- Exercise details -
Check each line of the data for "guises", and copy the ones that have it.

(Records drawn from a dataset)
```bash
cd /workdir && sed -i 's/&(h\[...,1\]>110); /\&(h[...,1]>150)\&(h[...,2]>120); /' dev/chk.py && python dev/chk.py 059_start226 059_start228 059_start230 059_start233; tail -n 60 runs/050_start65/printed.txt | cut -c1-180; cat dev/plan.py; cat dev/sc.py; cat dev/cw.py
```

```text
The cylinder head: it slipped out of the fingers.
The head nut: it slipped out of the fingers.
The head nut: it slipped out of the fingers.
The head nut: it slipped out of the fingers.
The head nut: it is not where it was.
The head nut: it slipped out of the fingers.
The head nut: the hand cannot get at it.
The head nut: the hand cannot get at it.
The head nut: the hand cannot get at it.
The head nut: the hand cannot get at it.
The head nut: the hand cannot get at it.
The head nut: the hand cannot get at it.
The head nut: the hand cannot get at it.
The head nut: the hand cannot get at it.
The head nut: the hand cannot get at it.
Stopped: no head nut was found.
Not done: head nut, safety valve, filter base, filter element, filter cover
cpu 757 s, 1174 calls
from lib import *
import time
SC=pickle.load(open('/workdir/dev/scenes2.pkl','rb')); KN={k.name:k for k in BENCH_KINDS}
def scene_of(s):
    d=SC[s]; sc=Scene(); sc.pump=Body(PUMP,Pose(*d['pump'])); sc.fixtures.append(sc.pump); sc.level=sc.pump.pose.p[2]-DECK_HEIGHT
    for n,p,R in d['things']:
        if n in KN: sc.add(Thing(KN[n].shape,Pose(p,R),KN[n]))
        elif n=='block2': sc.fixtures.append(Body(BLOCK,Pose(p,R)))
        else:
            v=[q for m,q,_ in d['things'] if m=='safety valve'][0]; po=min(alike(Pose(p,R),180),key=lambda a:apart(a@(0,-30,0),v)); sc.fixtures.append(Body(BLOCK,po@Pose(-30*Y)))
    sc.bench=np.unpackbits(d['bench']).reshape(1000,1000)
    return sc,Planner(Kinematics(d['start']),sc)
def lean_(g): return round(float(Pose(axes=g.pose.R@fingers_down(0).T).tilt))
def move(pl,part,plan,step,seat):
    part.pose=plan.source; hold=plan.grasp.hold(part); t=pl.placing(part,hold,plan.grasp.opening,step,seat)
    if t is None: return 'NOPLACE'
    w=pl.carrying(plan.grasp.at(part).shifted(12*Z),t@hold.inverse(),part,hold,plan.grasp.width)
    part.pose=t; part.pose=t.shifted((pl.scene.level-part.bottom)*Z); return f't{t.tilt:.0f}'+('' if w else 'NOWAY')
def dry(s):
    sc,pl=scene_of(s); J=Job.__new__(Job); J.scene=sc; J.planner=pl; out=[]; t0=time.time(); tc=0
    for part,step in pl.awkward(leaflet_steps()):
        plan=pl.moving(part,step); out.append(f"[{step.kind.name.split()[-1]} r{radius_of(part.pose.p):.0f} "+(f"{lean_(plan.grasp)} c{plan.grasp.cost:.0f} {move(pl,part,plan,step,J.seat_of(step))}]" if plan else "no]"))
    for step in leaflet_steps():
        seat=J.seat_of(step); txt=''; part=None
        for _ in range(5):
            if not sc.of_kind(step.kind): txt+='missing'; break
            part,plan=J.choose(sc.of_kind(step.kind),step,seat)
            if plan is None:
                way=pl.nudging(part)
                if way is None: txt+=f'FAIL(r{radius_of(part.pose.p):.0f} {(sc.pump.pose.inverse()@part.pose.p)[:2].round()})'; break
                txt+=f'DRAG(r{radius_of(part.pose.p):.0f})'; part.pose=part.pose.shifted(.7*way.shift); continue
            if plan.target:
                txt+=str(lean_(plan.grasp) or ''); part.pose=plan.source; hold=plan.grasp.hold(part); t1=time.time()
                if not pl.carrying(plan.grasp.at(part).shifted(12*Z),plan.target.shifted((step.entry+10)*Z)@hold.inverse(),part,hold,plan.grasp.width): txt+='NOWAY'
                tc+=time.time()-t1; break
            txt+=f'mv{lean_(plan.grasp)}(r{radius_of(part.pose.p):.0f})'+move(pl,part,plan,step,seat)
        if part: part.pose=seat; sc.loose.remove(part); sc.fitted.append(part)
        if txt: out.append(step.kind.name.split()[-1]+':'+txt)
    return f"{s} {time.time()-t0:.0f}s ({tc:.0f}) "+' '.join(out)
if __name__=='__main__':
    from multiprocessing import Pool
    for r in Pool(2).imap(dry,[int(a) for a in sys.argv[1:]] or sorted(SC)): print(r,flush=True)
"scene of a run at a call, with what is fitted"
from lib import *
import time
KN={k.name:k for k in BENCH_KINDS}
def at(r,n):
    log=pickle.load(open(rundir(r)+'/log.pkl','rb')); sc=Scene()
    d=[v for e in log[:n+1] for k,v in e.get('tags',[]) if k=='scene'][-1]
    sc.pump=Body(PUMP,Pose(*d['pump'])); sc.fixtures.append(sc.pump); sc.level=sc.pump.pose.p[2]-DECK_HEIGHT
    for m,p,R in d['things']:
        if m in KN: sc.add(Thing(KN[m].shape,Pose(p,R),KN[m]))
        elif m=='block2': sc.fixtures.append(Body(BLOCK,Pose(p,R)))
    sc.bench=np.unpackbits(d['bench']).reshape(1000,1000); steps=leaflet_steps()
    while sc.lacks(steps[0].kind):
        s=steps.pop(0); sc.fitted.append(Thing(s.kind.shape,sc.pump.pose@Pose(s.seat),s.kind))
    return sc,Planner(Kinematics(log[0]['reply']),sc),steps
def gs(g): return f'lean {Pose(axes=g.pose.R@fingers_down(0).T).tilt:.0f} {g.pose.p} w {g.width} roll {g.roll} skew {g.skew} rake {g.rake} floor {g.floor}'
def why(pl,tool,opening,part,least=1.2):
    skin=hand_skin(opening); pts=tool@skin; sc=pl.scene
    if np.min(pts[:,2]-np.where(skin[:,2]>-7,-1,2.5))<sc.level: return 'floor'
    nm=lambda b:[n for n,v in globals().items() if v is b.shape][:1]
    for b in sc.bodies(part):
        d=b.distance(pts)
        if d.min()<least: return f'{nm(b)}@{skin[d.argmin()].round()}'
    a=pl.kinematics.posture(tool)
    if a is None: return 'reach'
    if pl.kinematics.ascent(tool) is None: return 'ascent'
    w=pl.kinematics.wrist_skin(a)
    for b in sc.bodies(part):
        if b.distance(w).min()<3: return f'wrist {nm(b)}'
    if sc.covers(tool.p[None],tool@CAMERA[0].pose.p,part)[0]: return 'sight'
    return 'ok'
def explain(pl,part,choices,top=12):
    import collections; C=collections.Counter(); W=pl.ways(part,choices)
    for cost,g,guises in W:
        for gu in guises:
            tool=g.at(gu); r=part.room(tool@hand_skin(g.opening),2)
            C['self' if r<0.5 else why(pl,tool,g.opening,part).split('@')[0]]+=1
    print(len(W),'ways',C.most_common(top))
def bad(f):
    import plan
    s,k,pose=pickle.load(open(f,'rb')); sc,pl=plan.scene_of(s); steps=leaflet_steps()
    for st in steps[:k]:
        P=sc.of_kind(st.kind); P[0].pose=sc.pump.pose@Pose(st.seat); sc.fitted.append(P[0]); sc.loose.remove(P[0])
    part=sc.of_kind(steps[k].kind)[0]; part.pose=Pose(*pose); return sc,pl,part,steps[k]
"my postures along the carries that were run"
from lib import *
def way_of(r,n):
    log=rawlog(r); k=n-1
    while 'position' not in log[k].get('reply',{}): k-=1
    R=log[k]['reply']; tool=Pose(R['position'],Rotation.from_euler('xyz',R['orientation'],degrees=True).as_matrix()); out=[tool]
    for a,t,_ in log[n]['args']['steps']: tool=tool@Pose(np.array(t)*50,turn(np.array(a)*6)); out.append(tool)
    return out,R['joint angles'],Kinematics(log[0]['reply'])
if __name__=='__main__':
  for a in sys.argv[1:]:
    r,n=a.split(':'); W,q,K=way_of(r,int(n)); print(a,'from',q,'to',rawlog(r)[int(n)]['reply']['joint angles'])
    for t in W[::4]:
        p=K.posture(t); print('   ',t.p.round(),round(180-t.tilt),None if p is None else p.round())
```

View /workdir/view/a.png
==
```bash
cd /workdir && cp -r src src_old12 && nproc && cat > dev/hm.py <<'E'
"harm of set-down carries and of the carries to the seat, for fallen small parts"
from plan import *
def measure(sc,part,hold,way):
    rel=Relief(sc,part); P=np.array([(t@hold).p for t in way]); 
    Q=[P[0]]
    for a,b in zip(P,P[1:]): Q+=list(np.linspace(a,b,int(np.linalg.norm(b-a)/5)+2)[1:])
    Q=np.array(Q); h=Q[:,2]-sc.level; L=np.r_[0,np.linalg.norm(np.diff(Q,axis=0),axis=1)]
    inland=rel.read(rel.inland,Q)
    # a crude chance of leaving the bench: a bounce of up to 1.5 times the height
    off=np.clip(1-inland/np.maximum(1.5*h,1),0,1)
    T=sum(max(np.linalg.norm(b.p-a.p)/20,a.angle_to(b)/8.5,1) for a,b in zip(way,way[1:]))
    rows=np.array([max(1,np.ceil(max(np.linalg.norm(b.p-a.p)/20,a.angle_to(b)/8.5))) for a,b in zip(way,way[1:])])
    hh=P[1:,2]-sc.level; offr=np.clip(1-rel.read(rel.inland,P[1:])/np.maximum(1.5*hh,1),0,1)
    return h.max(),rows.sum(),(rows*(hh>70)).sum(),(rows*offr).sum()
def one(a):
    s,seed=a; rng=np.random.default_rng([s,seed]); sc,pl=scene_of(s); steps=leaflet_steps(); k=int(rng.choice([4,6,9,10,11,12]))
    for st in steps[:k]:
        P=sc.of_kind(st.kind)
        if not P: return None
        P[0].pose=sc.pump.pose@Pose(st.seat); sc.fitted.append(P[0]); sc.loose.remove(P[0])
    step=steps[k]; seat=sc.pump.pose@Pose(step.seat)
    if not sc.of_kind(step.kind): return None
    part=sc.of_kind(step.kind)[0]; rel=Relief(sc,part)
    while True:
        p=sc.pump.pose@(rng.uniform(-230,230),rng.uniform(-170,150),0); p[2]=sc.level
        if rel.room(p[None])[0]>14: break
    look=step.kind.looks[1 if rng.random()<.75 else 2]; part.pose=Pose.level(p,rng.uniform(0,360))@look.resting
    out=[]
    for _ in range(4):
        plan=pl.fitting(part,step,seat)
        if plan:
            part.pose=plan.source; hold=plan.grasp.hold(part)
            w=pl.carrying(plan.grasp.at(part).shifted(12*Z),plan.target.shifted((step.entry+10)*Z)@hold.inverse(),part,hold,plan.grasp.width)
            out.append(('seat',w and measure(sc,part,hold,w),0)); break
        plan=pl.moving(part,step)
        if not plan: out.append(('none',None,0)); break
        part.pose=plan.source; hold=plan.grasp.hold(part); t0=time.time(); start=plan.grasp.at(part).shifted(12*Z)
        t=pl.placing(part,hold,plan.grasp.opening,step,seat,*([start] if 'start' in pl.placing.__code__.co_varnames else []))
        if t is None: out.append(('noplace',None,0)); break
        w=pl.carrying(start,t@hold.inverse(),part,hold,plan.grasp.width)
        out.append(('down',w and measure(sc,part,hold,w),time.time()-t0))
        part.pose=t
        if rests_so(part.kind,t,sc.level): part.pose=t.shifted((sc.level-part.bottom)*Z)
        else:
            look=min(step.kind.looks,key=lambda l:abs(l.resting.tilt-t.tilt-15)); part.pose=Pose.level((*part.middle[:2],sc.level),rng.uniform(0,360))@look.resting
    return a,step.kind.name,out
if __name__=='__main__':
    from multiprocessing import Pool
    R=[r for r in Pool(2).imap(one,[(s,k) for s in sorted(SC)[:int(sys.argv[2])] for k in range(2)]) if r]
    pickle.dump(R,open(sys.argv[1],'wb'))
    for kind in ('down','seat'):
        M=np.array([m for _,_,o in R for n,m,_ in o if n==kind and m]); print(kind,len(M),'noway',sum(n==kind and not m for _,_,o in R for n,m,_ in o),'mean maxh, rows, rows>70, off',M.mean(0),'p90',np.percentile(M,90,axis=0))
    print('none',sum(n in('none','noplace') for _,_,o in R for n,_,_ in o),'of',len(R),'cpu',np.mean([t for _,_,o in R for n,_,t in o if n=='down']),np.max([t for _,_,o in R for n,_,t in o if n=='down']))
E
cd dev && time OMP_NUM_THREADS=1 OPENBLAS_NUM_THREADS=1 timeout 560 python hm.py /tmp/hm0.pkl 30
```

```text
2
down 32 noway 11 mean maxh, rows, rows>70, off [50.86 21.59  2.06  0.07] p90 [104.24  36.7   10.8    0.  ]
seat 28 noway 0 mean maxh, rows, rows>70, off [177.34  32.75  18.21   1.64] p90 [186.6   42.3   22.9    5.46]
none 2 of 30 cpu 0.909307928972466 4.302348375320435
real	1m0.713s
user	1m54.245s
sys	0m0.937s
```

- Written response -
    for cost,g,guises in W:
        for gu in guises:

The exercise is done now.